Article
Nobody’s talking about the provisions that don’t sunset
Mar 06, 2025 · Authored by Andy Whitehair
There have been no shortage of articles discussing the anticipated sunset of the 2017 Tax Cuts and Jobs Act (TCJA). Practitioners have repeatedly warned their clients that numerous TCJA provisions are set to expire at the end of 2025. Without Congressional action, individual taxpayers face the prospect of an increase in marginal tax rates, a halving of the estate and gift tax exemption and the expiration of the qualified business income deduction. However, the TCJA also introduced several permanent changes to the individual tax rules that remain in effect regardless of what happens this year in Washington.
So, what are a few TCJA tax items relevant to individuals that don’t sunset at the end of 2025?
1. Inflation adjustments: TCJA permanently changed how various income thresholds are adjusted for inflation. Following the enactment of TCJA, inflation adjustments are based on changes in the chained Consumer Price Index for All Urban Consumers, which accounts for the ability of consumers to substitute between goods. In theory, this should result in smaller inflation adjustments to tax brackets and other phaseout limitations. Over time, this could result in tax bracket creep for many individual taxpayers if their income grows faster than the rate of inflation applied to tax brackets and phaseouts. This makes bracket management increasingly important for taxpayers regardless of what happens with TCJA.
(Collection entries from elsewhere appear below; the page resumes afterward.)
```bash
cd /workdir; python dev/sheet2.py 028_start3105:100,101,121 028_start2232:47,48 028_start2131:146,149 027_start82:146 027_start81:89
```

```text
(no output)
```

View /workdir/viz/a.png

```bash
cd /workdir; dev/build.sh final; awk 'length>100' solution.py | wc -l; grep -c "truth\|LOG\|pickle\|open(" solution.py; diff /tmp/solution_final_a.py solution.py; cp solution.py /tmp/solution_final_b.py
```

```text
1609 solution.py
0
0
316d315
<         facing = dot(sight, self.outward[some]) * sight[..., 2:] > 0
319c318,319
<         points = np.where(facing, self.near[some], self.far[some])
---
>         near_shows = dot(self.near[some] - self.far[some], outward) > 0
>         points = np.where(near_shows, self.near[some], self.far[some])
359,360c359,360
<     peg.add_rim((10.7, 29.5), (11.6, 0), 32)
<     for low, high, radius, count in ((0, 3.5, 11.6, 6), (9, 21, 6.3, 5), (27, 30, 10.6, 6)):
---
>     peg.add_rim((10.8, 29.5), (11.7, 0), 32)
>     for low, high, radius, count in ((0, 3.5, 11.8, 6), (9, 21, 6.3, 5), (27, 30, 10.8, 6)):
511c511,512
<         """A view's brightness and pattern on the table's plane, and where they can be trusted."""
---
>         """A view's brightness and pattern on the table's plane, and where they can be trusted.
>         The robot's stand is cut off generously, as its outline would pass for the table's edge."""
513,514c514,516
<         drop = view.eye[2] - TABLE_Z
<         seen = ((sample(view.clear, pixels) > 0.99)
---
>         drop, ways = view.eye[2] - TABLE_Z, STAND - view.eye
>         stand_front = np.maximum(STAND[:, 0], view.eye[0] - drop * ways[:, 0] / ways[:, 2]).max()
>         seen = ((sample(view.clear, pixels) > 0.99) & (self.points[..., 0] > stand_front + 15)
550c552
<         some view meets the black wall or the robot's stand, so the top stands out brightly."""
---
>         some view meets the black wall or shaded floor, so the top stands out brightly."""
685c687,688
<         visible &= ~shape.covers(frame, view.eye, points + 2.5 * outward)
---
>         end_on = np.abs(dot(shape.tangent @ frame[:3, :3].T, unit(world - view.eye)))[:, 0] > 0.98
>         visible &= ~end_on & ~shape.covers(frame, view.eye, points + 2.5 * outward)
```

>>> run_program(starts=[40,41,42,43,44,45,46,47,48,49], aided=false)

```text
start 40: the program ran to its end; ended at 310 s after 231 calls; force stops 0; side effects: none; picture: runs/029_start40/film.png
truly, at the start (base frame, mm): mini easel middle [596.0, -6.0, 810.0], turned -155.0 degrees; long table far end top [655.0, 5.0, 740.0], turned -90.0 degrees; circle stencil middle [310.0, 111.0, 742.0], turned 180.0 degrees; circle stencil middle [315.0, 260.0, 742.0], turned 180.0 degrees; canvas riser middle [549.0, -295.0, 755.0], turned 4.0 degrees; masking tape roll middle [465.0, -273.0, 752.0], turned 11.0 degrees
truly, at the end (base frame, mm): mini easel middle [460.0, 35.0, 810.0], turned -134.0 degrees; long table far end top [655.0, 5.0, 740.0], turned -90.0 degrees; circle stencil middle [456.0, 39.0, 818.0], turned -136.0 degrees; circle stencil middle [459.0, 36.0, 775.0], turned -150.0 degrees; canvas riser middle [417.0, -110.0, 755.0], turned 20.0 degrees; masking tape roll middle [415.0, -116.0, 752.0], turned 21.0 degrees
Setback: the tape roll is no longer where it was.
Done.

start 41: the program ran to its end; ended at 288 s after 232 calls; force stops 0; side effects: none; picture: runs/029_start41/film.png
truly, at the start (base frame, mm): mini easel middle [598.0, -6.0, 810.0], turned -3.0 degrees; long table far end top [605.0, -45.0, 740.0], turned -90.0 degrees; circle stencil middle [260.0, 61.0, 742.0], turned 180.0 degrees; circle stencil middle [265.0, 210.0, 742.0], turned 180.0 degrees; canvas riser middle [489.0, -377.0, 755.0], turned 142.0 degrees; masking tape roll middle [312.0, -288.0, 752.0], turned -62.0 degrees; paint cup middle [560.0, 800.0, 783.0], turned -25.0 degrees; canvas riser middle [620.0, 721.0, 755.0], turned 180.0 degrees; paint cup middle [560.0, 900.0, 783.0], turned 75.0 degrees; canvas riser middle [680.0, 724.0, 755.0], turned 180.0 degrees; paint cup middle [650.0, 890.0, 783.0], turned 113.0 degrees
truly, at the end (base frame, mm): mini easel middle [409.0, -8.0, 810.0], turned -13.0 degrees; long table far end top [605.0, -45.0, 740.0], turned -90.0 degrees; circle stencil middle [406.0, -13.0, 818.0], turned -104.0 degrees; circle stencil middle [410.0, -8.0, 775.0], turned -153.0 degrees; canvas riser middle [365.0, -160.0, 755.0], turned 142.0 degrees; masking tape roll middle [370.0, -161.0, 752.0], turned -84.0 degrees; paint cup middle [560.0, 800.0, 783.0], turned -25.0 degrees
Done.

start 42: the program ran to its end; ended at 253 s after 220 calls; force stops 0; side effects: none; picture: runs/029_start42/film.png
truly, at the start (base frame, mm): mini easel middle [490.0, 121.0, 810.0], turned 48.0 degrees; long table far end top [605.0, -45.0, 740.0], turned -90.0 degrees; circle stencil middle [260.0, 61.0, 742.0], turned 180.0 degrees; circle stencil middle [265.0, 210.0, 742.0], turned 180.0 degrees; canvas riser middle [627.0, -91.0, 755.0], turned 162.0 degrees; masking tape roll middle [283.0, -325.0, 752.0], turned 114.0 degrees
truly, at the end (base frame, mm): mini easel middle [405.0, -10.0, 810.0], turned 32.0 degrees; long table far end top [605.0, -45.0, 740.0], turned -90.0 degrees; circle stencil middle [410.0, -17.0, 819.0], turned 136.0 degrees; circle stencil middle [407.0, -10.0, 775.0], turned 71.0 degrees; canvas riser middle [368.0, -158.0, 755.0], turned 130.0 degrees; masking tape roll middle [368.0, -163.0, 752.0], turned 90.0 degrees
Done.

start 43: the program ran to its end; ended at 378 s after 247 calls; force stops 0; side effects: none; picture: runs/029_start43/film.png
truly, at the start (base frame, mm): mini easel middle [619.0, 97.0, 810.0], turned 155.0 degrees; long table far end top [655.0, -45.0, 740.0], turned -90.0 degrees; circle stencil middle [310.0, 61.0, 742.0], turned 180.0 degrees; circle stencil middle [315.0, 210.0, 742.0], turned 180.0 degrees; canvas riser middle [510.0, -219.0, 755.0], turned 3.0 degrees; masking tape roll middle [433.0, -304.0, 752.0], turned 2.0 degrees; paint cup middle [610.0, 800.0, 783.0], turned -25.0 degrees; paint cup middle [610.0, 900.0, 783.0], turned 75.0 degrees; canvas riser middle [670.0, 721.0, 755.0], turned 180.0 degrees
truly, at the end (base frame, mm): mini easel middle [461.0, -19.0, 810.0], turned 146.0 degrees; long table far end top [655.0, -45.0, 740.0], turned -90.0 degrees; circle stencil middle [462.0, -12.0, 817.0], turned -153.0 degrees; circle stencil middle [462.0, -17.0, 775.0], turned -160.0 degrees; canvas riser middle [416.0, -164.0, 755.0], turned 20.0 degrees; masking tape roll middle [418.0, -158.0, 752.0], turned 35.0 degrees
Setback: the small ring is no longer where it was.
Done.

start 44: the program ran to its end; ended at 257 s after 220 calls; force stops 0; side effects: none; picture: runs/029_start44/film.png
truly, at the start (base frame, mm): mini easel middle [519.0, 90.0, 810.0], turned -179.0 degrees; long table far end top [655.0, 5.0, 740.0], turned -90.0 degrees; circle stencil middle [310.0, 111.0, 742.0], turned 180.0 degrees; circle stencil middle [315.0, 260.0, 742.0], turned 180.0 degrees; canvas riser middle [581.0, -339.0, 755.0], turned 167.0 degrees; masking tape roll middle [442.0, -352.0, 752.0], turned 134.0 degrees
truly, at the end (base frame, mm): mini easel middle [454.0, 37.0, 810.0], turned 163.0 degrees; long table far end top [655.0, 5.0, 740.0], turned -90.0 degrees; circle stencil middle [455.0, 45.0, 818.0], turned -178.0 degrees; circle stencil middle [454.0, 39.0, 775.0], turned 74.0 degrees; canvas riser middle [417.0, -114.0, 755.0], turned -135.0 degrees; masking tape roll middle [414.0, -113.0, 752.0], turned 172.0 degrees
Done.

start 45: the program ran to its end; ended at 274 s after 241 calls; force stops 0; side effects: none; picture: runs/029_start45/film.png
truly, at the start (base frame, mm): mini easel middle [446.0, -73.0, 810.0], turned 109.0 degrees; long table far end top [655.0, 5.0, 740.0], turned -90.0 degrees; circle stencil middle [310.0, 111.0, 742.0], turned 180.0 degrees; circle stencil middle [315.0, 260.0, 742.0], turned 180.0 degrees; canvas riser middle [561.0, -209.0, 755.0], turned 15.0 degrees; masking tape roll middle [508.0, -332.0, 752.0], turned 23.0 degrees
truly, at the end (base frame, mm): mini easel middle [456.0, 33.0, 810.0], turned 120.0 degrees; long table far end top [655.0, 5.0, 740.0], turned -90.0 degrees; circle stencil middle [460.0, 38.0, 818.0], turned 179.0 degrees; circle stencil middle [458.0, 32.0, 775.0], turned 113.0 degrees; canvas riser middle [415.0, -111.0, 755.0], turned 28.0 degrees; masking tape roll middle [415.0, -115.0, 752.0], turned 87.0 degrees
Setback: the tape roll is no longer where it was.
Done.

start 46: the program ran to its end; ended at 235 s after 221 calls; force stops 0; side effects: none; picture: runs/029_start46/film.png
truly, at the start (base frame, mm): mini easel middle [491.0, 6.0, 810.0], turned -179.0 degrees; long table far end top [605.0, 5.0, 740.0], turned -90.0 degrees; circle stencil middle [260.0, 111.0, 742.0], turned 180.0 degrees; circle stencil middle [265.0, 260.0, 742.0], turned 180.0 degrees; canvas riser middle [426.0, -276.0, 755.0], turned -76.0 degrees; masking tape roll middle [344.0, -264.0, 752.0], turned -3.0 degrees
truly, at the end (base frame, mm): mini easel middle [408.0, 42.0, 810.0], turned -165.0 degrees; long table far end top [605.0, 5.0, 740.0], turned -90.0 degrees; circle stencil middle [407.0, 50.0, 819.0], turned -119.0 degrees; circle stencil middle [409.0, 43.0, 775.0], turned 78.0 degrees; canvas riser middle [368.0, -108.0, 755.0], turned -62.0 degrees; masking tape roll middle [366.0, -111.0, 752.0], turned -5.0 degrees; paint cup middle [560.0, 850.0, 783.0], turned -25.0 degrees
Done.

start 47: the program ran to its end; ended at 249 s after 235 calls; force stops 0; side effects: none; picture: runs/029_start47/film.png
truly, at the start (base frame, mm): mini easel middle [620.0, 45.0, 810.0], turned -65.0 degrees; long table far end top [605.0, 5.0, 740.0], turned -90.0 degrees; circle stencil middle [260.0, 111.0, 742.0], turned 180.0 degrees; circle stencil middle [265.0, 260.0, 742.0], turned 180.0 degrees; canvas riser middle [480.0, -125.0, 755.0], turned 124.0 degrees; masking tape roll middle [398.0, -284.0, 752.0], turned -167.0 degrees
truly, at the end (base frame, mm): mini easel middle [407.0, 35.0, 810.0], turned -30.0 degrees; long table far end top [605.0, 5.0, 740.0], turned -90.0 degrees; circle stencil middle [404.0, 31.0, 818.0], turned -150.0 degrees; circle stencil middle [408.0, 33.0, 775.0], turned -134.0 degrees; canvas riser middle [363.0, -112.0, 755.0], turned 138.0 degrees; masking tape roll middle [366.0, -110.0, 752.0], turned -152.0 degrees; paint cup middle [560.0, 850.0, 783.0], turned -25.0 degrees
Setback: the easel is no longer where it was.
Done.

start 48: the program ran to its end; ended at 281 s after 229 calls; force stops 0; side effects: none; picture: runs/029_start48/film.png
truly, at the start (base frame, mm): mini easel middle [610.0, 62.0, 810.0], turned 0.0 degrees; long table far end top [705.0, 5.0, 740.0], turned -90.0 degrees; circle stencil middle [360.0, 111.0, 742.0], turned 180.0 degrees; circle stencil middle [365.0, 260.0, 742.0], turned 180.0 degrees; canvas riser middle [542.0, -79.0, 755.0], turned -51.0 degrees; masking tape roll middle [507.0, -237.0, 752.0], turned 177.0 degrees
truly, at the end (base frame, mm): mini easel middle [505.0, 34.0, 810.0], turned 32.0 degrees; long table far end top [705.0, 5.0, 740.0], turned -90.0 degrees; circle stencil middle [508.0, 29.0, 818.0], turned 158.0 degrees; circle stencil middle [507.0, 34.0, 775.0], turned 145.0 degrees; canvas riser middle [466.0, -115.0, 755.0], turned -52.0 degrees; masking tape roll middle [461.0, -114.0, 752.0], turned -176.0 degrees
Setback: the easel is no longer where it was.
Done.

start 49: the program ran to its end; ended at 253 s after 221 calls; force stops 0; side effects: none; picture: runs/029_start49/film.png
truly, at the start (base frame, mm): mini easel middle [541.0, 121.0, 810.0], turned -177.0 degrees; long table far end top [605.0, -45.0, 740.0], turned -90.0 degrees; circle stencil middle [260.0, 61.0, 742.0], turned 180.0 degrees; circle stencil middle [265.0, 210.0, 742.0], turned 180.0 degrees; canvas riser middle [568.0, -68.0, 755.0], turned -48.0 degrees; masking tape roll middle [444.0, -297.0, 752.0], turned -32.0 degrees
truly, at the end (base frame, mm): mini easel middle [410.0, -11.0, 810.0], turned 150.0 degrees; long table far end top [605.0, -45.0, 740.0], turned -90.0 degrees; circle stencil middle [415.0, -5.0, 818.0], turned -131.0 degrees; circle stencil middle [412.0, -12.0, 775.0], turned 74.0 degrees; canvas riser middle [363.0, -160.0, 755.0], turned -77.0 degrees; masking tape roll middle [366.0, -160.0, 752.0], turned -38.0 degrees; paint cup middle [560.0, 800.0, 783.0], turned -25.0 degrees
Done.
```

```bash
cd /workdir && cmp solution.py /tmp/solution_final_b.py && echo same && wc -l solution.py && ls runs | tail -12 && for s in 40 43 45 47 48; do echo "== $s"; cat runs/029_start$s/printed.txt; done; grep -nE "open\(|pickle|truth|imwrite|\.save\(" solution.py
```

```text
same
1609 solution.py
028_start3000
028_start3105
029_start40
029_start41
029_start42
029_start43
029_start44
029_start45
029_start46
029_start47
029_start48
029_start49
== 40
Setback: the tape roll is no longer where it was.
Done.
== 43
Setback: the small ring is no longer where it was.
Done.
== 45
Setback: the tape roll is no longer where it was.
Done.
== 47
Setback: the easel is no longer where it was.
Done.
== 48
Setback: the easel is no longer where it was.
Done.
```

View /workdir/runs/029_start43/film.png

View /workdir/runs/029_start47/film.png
2. Alimony: TCJA also permanently repealed various tax rules related to divorce. For divorces executed on or in some cases modified after Dec. 31, 2018, alimony payments are no longer deductible nor are alimony payments received includible in income. Clients undergoing a divorce should be aware that the TCJA alimony changes do not sunset, and they should work with their attorneys to plan accordingly.
3. Medical expenses: The deduction for medical expenses used to be limited to only those expenses exceeding 10% of a taxpayer’s Adjusted Gross Income (AGI). TCJA temporarily lowered the floor to 7.5% of AGI, and Congress later made that change permanent. Taxpayers with significant medical expenses should be aware that this provision does not sunset at the end of 2025. They should consider ways to maximize this deduction by timing expenses to the extent possible, and for married couples, they should consider whether filing separately may yield a greater tax benefit.
4. 529 plan distributions: Most taxpayers think of 529 plans as college-savings vehicles. That remains true, but TCJA also expanded the list of eligible 529 distributions to include up to $10,000 of tuition payments for K-12 education. 529 plan assets grow tax-deferred, and distributions are tax-free if paid for qualified education expenses. Parents whose children attend private school can garner tax-savings by using 529 plan assets to pay their children’s tuition. This benefit is not due to expire at the end of 2025.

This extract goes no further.